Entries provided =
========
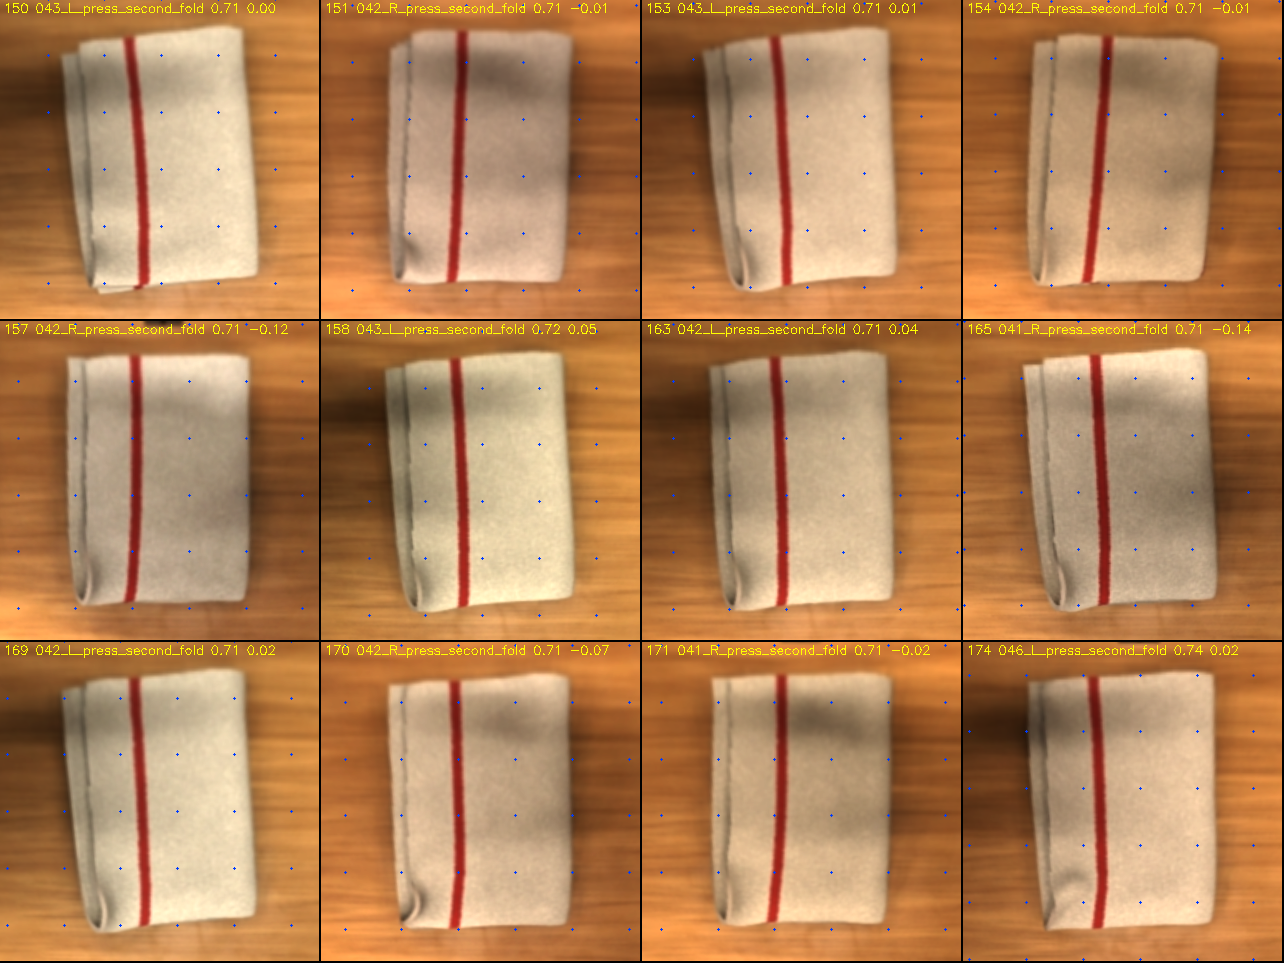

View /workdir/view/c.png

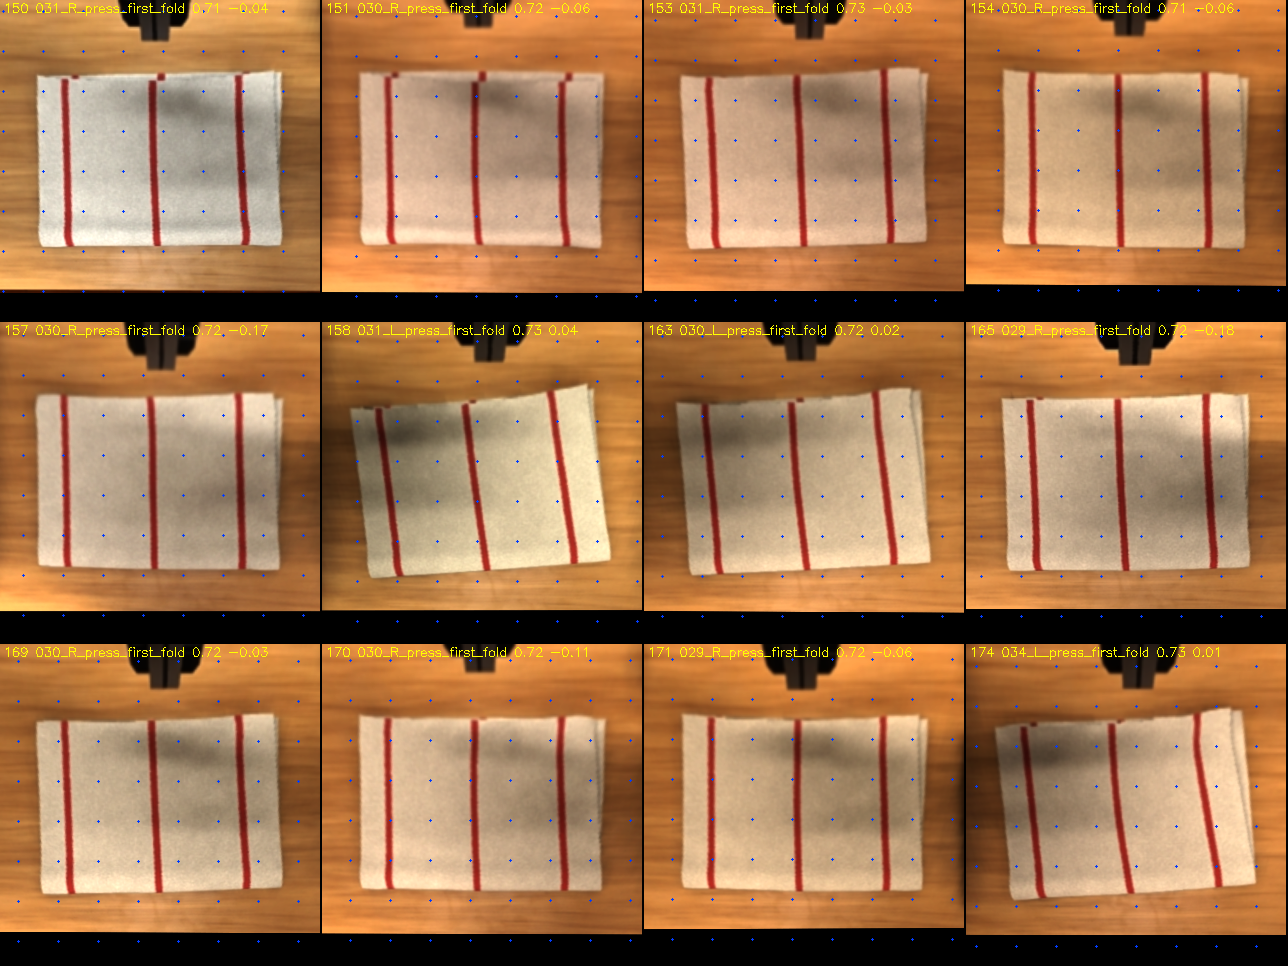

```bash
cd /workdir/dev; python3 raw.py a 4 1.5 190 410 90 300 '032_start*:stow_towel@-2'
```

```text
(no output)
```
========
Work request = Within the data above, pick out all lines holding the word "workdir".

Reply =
View /workdir/view/c.png
cd /workdir/dev; python3 raw.py a 4 1.5 190 410 90 300 '032_start*:stow_towel@-2'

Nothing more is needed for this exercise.